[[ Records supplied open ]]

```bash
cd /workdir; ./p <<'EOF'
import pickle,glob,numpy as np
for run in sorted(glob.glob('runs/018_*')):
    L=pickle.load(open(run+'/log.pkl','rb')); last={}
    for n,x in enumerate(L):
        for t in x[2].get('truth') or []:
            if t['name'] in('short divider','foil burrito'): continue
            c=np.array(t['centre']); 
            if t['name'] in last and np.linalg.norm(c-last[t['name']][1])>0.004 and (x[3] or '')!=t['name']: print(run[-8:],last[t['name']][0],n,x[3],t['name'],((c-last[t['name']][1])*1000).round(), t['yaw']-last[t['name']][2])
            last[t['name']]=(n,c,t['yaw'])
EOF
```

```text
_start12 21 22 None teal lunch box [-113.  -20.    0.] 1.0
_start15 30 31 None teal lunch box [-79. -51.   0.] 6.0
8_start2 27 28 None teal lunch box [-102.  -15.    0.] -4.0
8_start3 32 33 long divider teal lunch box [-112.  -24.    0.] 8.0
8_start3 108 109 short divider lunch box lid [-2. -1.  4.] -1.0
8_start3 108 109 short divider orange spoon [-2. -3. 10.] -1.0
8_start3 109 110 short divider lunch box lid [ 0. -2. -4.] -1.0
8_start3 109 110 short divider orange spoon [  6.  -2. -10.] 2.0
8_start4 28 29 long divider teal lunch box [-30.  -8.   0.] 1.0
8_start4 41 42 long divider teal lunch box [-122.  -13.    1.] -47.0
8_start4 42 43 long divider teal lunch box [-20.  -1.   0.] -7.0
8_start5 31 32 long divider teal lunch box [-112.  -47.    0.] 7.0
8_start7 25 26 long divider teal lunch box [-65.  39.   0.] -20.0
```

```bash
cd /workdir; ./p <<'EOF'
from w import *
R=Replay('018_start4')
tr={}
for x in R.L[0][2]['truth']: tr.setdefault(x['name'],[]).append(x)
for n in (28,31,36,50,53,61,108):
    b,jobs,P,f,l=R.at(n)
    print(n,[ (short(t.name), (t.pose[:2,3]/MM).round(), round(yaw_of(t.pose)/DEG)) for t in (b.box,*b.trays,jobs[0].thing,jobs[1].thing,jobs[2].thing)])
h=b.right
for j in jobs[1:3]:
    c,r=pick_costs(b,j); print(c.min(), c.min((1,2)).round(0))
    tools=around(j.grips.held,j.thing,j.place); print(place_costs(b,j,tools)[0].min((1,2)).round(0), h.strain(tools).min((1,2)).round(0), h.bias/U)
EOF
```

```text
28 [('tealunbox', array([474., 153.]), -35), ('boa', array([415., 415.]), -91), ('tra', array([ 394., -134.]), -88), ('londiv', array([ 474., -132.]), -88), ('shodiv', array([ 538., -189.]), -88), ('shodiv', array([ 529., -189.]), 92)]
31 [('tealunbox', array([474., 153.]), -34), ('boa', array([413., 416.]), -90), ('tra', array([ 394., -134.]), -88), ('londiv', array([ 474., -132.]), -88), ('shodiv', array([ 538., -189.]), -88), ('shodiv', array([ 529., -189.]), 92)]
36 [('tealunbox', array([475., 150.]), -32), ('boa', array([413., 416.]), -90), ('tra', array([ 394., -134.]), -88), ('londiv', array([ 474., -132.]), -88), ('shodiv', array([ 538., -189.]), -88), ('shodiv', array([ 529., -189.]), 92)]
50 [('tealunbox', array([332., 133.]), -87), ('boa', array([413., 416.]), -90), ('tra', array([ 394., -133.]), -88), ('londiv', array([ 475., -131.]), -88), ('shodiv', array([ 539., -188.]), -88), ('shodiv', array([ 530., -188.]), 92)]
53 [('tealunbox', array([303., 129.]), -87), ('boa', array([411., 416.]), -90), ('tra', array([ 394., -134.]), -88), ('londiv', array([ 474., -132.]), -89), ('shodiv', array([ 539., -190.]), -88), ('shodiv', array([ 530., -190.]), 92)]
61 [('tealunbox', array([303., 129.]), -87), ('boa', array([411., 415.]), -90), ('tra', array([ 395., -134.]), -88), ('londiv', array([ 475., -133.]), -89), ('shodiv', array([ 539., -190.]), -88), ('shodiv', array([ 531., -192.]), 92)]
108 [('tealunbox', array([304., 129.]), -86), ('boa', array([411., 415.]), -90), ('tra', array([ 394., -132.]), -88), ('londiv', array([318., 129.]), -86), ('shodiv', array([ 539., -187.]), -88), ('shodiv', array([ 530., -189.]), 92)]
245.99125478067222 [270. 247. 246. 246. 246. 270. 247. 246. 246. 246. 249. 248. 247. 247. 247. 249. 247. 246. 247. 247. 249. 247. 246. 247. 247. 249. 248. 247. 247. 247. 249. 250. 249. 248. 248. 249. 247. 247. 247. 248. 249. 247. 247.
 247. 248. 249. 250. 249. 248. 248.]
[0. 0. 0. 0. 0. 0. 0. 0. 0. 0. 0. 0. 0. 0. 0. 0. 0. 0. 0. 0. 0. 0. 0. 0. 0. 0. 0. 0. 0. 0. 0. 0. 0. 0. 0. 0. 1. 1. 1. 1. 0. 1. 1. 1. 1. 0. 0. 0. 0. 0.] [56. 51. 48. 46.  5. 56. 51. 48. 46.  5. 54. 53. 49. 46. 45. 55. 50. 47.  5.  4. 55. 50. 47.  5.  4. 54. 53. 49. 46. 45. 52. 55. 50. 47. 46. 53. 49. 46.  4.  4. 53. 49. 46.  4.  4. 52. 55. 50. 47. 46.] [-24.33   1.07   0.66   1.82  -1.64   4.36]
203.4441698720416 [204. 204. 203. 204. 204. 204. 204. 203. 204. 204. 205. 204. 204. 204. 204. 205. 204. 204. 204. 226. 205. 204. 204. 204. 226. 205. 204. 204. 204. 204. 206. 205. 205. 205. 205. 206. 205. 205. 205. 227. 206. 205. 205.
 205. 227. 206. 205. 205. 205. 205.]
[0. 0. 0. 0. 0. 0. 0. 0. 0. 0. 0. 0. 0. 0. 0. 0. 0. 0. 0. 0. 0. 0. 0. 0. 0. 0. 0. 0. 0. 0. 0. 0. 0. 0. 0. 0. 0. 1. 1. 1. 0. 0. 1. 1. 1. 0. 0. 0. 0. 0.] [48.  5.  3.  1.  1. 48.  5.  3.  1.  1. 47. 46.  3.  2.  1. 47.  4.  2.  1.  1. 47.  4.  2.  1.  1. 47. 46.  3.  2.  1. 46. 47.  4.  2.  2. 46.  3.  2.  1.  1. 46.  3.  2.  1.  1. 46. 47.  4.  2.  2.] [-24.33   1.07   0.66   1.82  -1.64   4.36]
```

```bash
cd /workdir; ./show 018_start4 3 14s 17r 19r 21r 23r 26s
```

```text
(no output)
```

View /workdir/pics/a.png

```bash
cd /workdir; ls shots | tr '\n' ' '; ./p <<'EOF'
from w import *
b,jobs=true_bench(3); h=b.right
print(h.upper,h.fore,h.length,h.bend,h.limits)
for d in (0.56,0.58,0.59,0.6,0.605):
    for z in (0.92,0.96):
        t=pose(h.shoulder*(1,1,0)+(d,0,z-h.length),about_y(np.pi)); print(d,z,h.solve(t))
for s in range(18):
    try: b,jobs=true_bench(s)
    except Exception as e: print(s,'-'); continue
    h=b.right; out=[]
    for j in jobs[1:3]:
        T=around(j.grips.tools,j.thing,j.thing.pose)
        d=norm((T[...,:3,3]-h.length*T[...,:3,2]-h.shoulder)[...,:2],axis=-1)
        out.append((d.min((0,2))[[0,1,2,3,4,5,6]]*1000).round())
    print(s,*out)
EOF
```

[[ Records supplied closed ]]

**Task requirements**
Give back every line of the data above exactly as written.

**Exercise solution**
```bash
cd /workdir; ./p <<'EOF'
import pickle,glob,numpy as np
for run in sorted(glob.glob('runs/018_*')):
    L=pickle.load(open(run+'/log.pkl','rb')); last={}
    for n,x in enumerate(L):
        for t in x[2].get('truth') or []:
            if t['name'] in('short divider','foil burrito'): continue
            c=np.array(t['centre']); 
            if t['name'] in last and np.linalg.norm(c-last[t['name']][1])>0.004 and (x[3] or '')!=t['name']: print(run[-8:],last[t['name']][0],n,x[3],t['name'],((c-last[t['name']][1])*1000).round(), t['yaw']-last[t['name']][2])
            last[t['name']]=(n,c,t['yaw'])
EOF
```

```text
_start12 21 22 None teal lunch box [-113.  -20.    0.] 1.0
_start15 30 31 None teal lunch box [-79. -51.   0.] 6.0
8_start2 27 28 None teal lunch box [-102.  -15.    0.] -4.0
8_start3 32 33 long divider teal lunch box [-112.  -24.    0.] 8.0
8_start3 108 109 short divider lunch box lid [-2. -1.  4.] -1.0
8_start3 108 109 short divider orange spoon [-2. -3. 10.] -1.0
8_start3 109 110 short divider lunch box lid [ 0. -2. -4.] -1.0
8_start3 109 110 short divider orange spoon [  6.  -2. -10.] 2.0
8_start4 28 29 long divider teal lunch box [-30.  -8.   0.] 1.0
8_start4 41 42 long divider teal lunch box [-122.  -13.    1.] -47.0
8_start4 42 43 long divider teal lunch box [-20.  -1.   0.] -7.0
8_start5 31 32 long divider teal lunch box [-112.  -47.    0.] 7.0
8_start7 25 26 long divider teal lunch box [-65.  39.   0.] -20.0
```

```bash
cd /workdir; ./p <<'EOF'
from w import *
R=Replay('018_start4')
tr={}
for x in R.L[0][2]['truth']: tr.setdefault(x['name'],[]).append(x)
for n in (28,31,36,50,53,61,108):
    b,jobs,P,f,l=R.at(n)
    print(n,[ (short(t.name), (t.pose[:2,3]/MM).round(), round(yaw_of(t.pose)/DEG)) for t in (b.box,*b.trays,jobs[0].thing,jobs[1].thing,jobs[2].thing)])
h=b.right
for j in jobs[1:3]:
    c,r=pick_costs(b,j); print(c.min(), c.min((1,2)).round(0))
    tools=around(j.grips.held,j.thing,j.place); print(place_costs(b,j,tools)[0].min((1,2)).round(0), h.strain(tools).min((1,2)).round(0), h.bias/U)
EOF
```

```text
28 [('tealunbox', array([474., 153.]), -35), ('boa', array([415., 415.]), -91), ('tra', array([ 394., -134.]), -88), ('londiv', array([ 474., -132.]), -88), ('shodiv', array([ 538., -189.]), -88), ('shodiv', array([ 529., -189.]), 92)]
31 [('tealunbox', array([474., 153.]), -34), ('boa', array([413., 416.]), -90), ('tra', array([ 394., -134.]), -88), ('londiv', array([ 474., -132.]), -88), ('shodiv', array([ 538., -189.]), -88), ('shodiv', array([ 529., -189.]), 92)]
36 [('tealunbox', array([475., 150.]), -32), ('boa', array([413., 416.]), -90), ('tra', array([ 394., -134.]), -88), ('londiv', array([ 474., -132.]), -88), ('shodiv', array([ 538., -189.]), -88), ('shodiv', array([ 529., -189.]), 92)]
50 [('tealunbox', array([332., 133.]), -87), ('boa', array([413., 416.]), -90), ('tra', array([ 394., -133.]), -88), ('londiv', array([ 475., -131.]), -88), ('shodiv', array([ 539., -188.]), -88), ('shodiv', array([ 530., -188.]), 92)]
53 [('tealunbox', array([303., 129.]), -87), ('boa', array([411., 416.]), -90), ('tra', array([ 394., -134.]), -88), ('londiv', array([ 474., -132.]), -89), ('shodiv', array([ 539., -190.]), -88), ('shodiv', array([ 530., -190.]), 92)]
61 [('tealunbox', array([303., 129.]), -87), ('boa', array([411., 415.]), -90), ('tra', array([ 395., -134.]), -88), ('londiv', array([ 475., -133.]), -89), ('shodiv', array([ 539., -190.]), -88), ('shodiv', array([ 531., -192.]), 92)]
108 [('tealunbox', array([304., 129.]), -86), ('boa', array([411., 415.]), -90), ('tra', array([ 394., -132.]), -88), ('londiv', array([318., 129.]), -86), ('shodiv', array([ 539., -187.]), -88), ('shodiv', array([ 530., -189.]), 92)]
245.99125478067222 [270. 247. 246. 246. 246. 270. 247. 246. 246. 246. 249. 248. 247. 247. 247. 249. 247. 246. 247. 247. 249. 247. 246. 247. 247. 249. 248. 247. 247. 247. 249. 250. 249. 248. 248. 249. 247. 247. 247. 248. 249. 247. 247.
 247. 248. 249. 250. 249. 248. 248.]
[0. 0. 0. 0. 0. 0. 0. 0. 0. 0. 0. 0. 0. 0. 0. 0. 0. 0. 0. 0. 0. 0. 0. 0. 0. 0. 0. 0. 0. 0. 0. 0. 0. 0. 0. 0. 1. 1. 1. 1. 0. 1. 1. 1. 1. 0. 0. 0. 0. 0.] [56. 51. 48. 46.  5. 56. 51. 48. 46.  5. 54. 53. 49. 46. 45. 55. 50. 47.  5.  4. 55. 50. 47.  5.  4. 54. 53. 49. 46. 45. 52. 55. 50. 47. 46. 53. 49. 46.  4.  4. 53. 49. 46.  4.  4. 52. 55. 50. 47. 46.] [-24.33   1.07   0.66   1.82  -1.64   4.36]
203.4441698720416 [204. 204. 203. 204. 204. 204. 204. 203. 204. 204. 205. 204. 204. 204. 204. 205. 204. 204. 204. 226. 205. 204. 204. 204. 226. 205. 204. 204. 204. 204. 206. 205. 205. 205. 205. 206. 205. 205. 205. 227. 206. 205. 205.
 205. 227. 206. 205. 205. 205. 205.]
[0. 0. 0. 0. 0. 0. 0. 0. 0. 0. 0. 0. 0. 0. 0. 0. 0. 0. 0. 0. 0. 0. 0. 0. 0. 0. 0. 0. 0. 0. 0. 0. 0. 0. 0. 0. 0. 1. 1. 1. 0. 0. 1. 1. 1. 0. 0. 0. 0. 0.] [48.  5.  3.  1.  1. 48.  5.  3.  1.  1. 47. 46.  3.  2.  1. 47.  4.  2.  1.  1. 47.  4.  2.  1.  1. 47. 46.  3.  2.  1. 46. 47.  4.  2.  2. 46.  3.  2.  1.  1. 46.  3.  2.  1.  1. 46. 47.  4.  2.  2.] [-24.33   1.07   0.66   1.82  -1.64   4.36]
```

```bash
cd /workdir; ./show 018_start4 3 14s 17r 19r 21r 23r 26s
```

```text
(no output)
```

View /workdir/pics/a.png

```bash
cd /workdir; ls shots | tr '\n' ' '; ./p <<'EOF'
from w import *
b,jobs=true_bench(3); h=b.right
print(h.upper,h.fore,h.length,h.bend,h.limits)
for d in (0.56,0.58,0.59,0.6,0.605):
    for z in (0.92,0.96):
        t=pose(h.shoulder*(1,1,0)+(d,0,z-h.length),about_y(np.pi)); print(d,z,h.solve(t))
for s in range(18):
    try: b,jobs=true_bench(s)
    except Exception as e: print(s,'-'); continue
    h=b.right; out=[]
    for j in jobs[1:3]:
        T=around(j.grips.tools,j.thing,j.thing.pose)
        d=norm((T[...,:3,3]-h.length*T[...,:3,2]-h.shoulder)[...,:2],axis=-1)
        out.append((d.min((0,2))[[0,1,2,3,4,5,6]]*1000).round())
    print(s,*out)
EOF
```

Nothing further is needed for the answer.